Следующим летом в Кране он не говорил больше о возрождении патриотизма и стал играть в керлинг, войдя в команду Ариэля Каттана, которую привел к победе на любительском турнире Сьерр/Сьон в 1969-м; и даже Эдгар Суарес, которому он разбил нос в Париже в ноябре месяце, после того как тот обозвал его «фашистским дерьмом», обнимал его долго, как брата.
Кран-Монтана была равна себе, непотребно неподвижная, безразличная к гомону окружающего мира. Деревня продолжала жить в ритме лыжных дней, семейных прогулок, вечеров на террасе «Спортинга», где пианист играл In a sentimental mood[11], будто был один на свете. Но в воздухе висело напряжение. Когда мы проходили швейцарскую таможню в наших роскошных седанах, наши матери вцеплялись в сумочки, лбы отцов блестели, губы подергивались влажной пленкой. Даниэль Видаль рассказал нам, что, едва приехав в шале, отец на его глазах извлек из багажника запасное колесо и заперся в лыжном сарае, а матери пришлось одной перетаскивать багаж, спотыкаясь в туфельках на каблуках. «Эта шина была набита баблом», – сказал он нам голосом зрелого мужчины.

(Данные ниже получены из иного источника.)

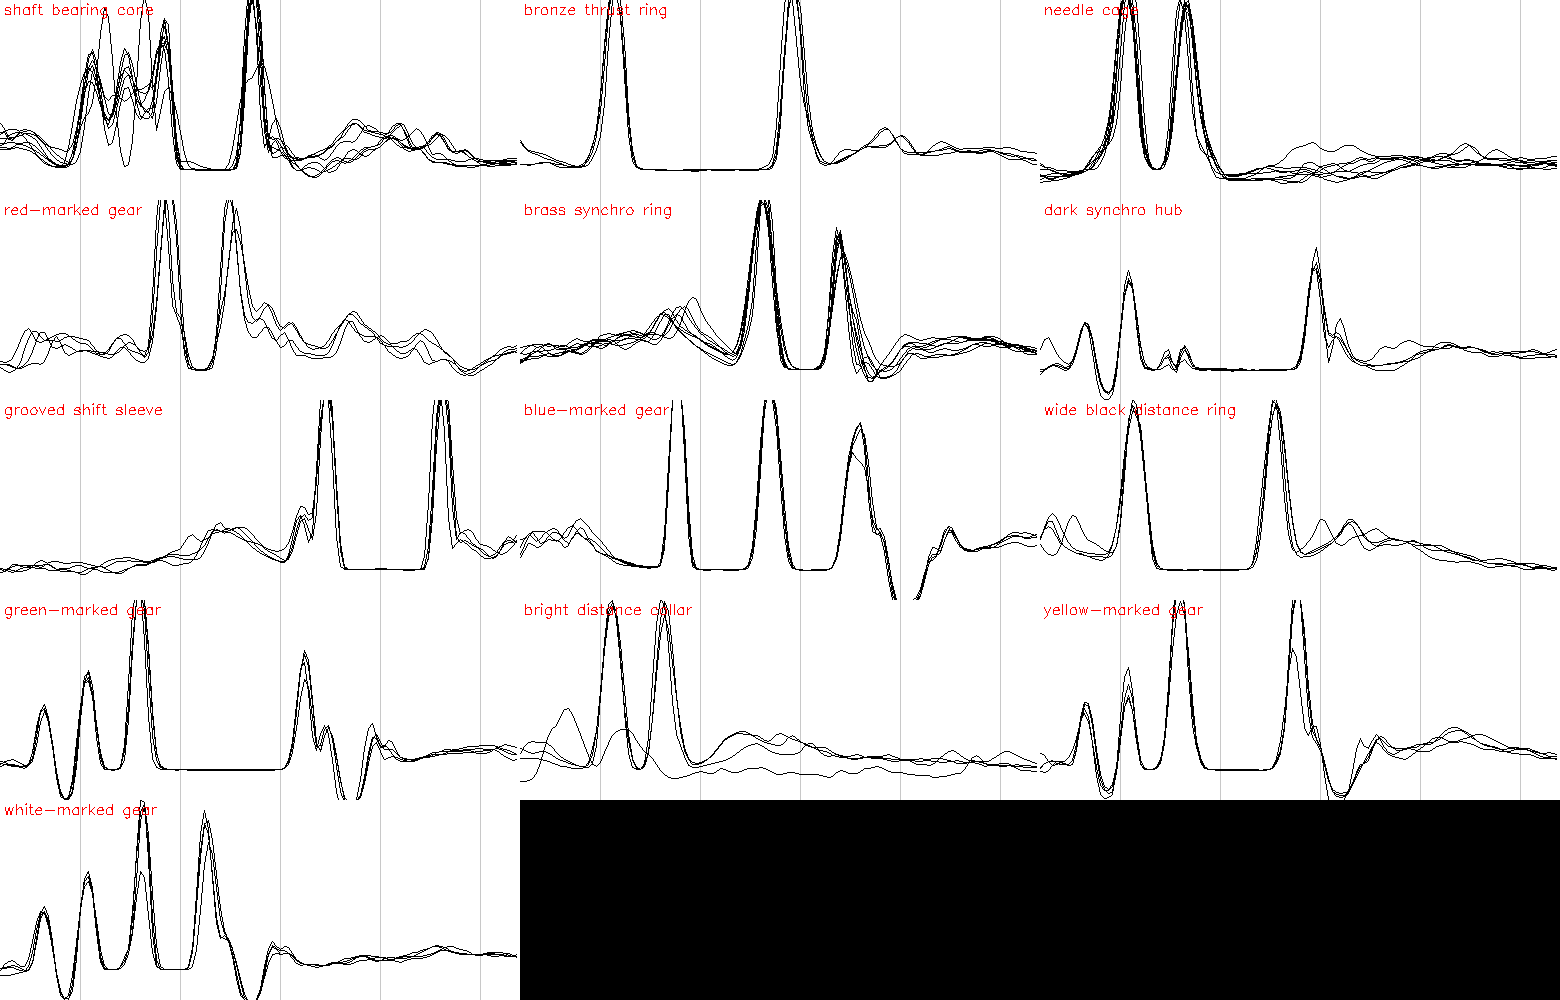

Наши родители шептались по телефону, матери отправлялись в «Швейцарский Кредит» с дорожными сумками. Они были напряжены и, хотя еще принимали гостей на аперитив, накрасившись и причесавшись с патологическим совершенством, все чаще проводили вечера у себя в комнате, где мы заставали их спящими, в шелковых колготках, свернувшимися клубочком, как беспокойные дети. Спустя годы рассказывали, что Бьянка Ферольди обнаружила в семейном шале, в дальнем углу камина, картины, завернутые в бумагу, все в саже, и сапфиры в коробочке из-под леденцов от кашля.